Wednesday, March 12, 2014

Another Kamado Rib Recipe

I spent time in the Denver, Colorado area in the 1960's and early 1970's.
Locally famous was Daddy Bruce's BBQ.


We found his sauce recipe in the Denver Post in the 70's. Here is a link to the recipe:
http://www.cooks.com/recipe/ku94s3l7/daddy-bruce-barbecue-sauce.html
Daddy Bruce was renowned for feeding the homeless and specifically for cooking many turkeys for them at Thanksgiving.
From that now lost Denver Post article, I devised a method of cooking ribs. I dredged that up from my memory and tried to duplicate it on the kamado.
At 230-240 F oven temperature I set up for indirect smoking over water. 


I used cherry wood .



I smoked 3 1/2 pounds of pork spare ribs for 2 1/2 hours. Simultaneously I cooked a corned beef.


The beef got to an internal temperature of 145F . I left it on and put the ribs in a stainless steel pot (with half of the above recipe for the sauce in the pot) on the grill.


 I turned the ribs every 15 minutes in the pot as the sauce only partially covered them.



After another half hour, the corned beef was up to 165F and I took it off.

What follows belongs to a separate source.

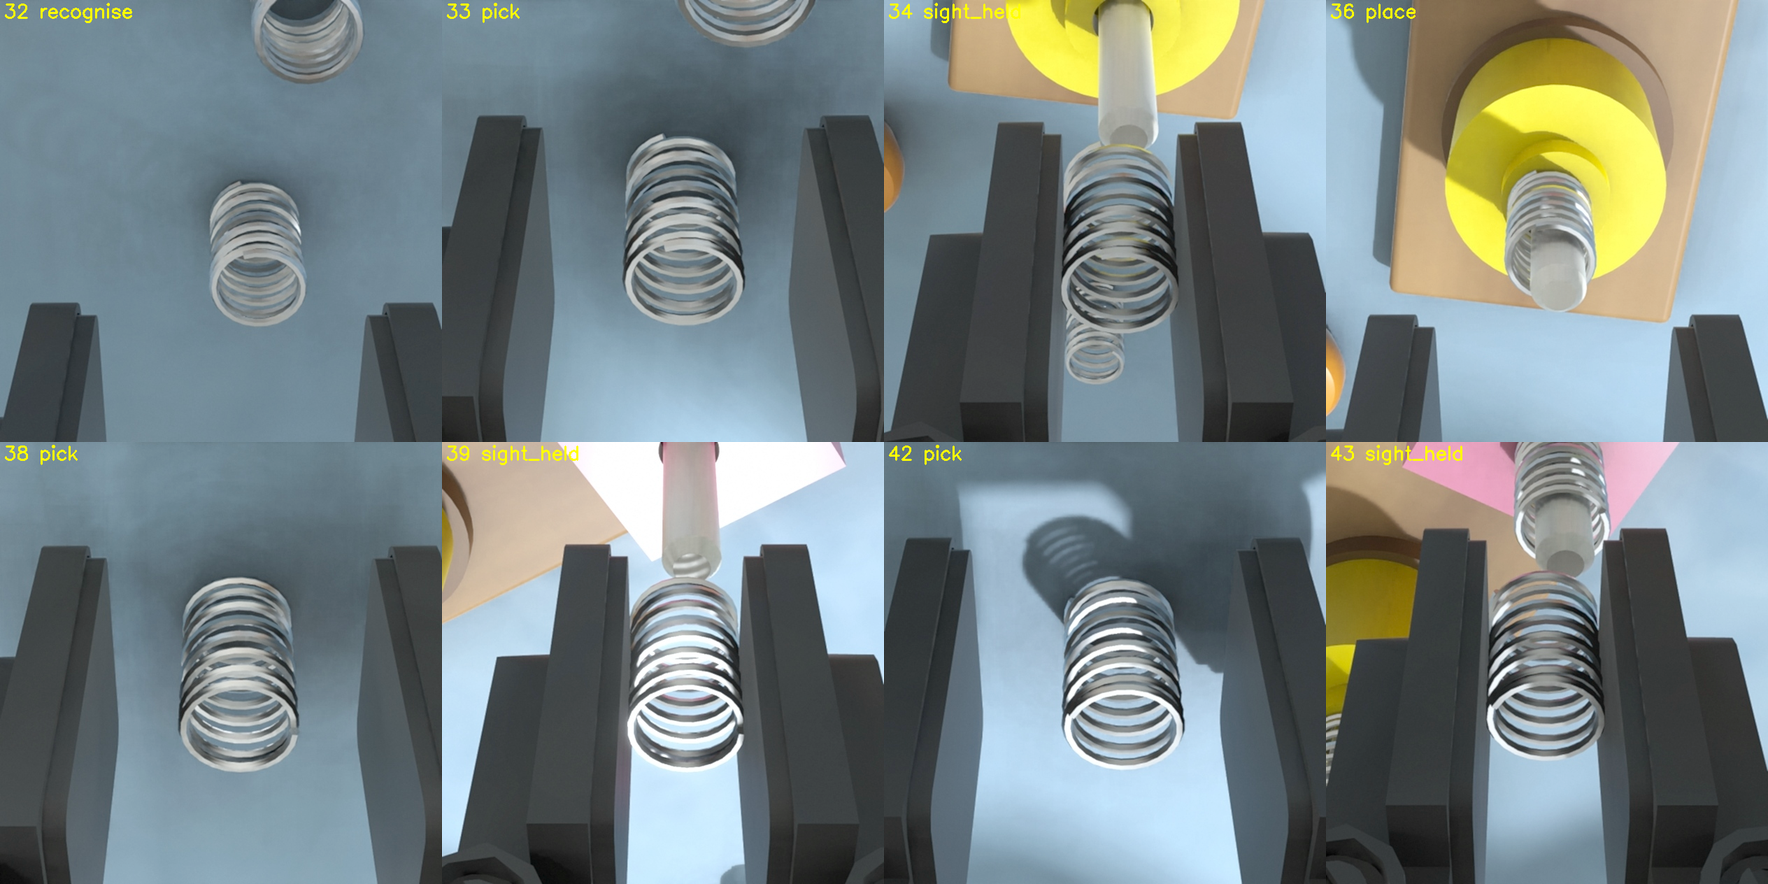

 I let the oven temp rise to 350-400F to try to thicken the sauce. That wasn't completely successful as I had diluted it somewhat in a futile attempt to cover the ribs. Despite that, the result was delicious. The rib bones came right off the meat with no cutting required. A nice smoke ring was noted. I was cooking on a very windy night at an ambient temperature of 15-20F.